Antisemitism, like any ideology woven around racism, sprinkles pixie dust over real frustrations, adding the absurdity of myth and monster stories, creating schisms in neighborhoods and arts communities by stoking fear and jealousy. The tech is new, but conservatism is about holding the line, celebrating the old ways. And history repeats when no one reads. But Ye’s latest apparent downfall of his groundbreaking fashion and music empire is more than just the drums finally coming together in his own Greek-tragedy type of beat, the latest pileup on the Slip ’N Slide leading to reactionary politics. Ye was so desperate for approval in a negative news cycle (of his own creation) that he let the proverbial wolves in the door. The reactionaries he hangs with now have well-rehearsed talking points and an understanding that any exposure is an opportunity to win converts and that a lot of hurt, angry people are yearning for an organizing philosophy that makes their social frustrations make sense.

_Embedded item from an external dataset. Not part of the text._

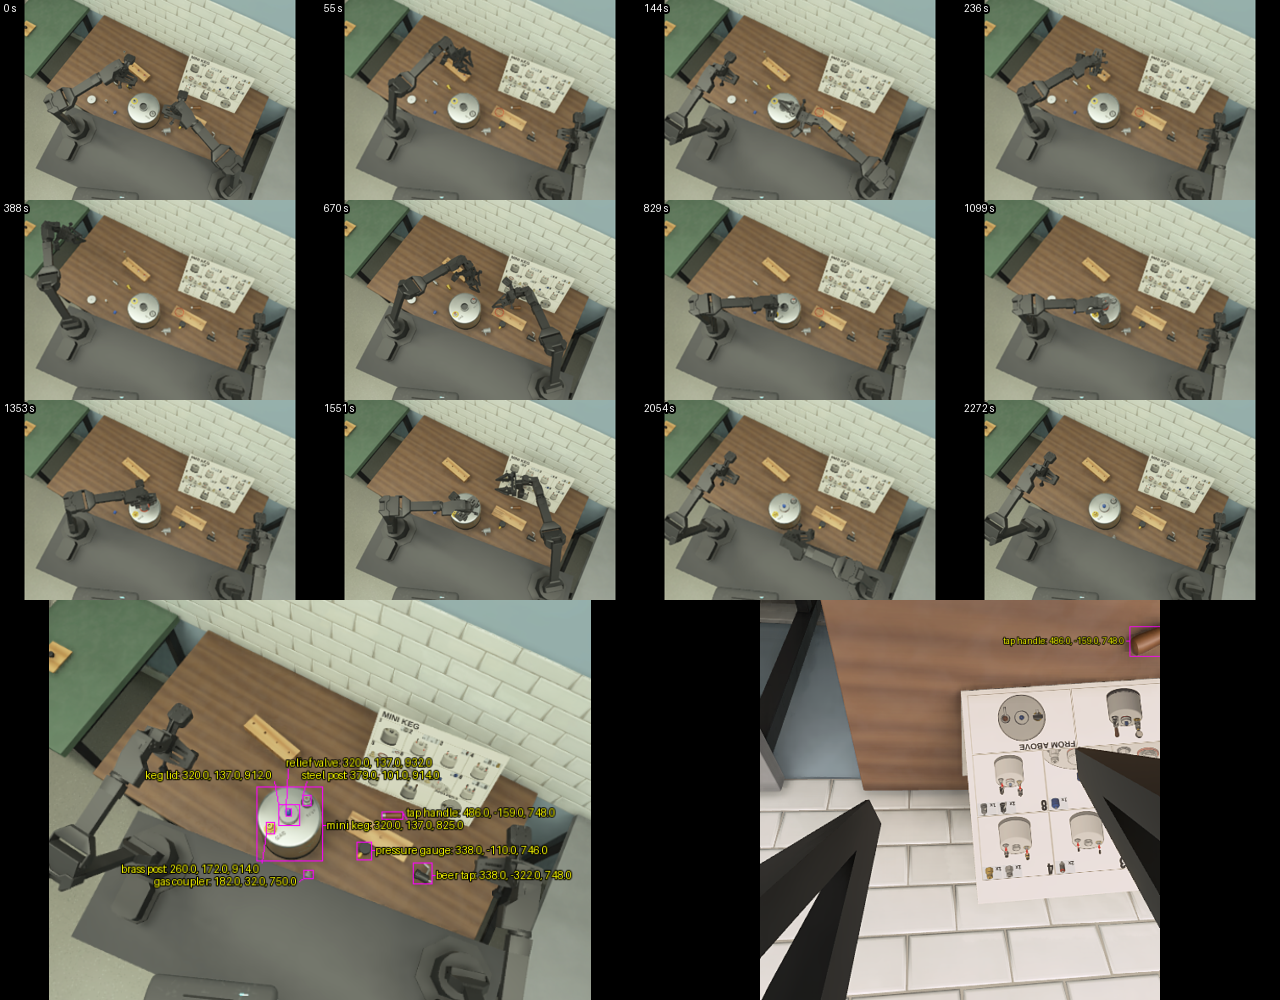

That guiding ideology can be solidarity or it can be hate. You fall into fascism via slopes, not cliffs. As the former president calls for the literal dissolution of the Constitution, it’s time to set houses in order. Hip-hop media — and popular music by extension — is not immune to the lure of sexist, racist, nationalist rhetoric, even if people of color are often the primary targets of it. The year of stress tests to our capacity for kindness and our susceptibility to lies — as fandoms clashed and hit below the belt and chauvinist rap media personalities treated Megan Thee Stallion as if she were a defendant and not the victim in the year’s court proceedings — identified the rifts in our communities that could tear us apart in a political climate that managed to get even bloodier than the mass murders we read about each month, and nothing in the long-term forecast points anywhere promising. The way everyone acted this year … let’s try not to do it again, huh? Let’s rein it in. Let’s reset.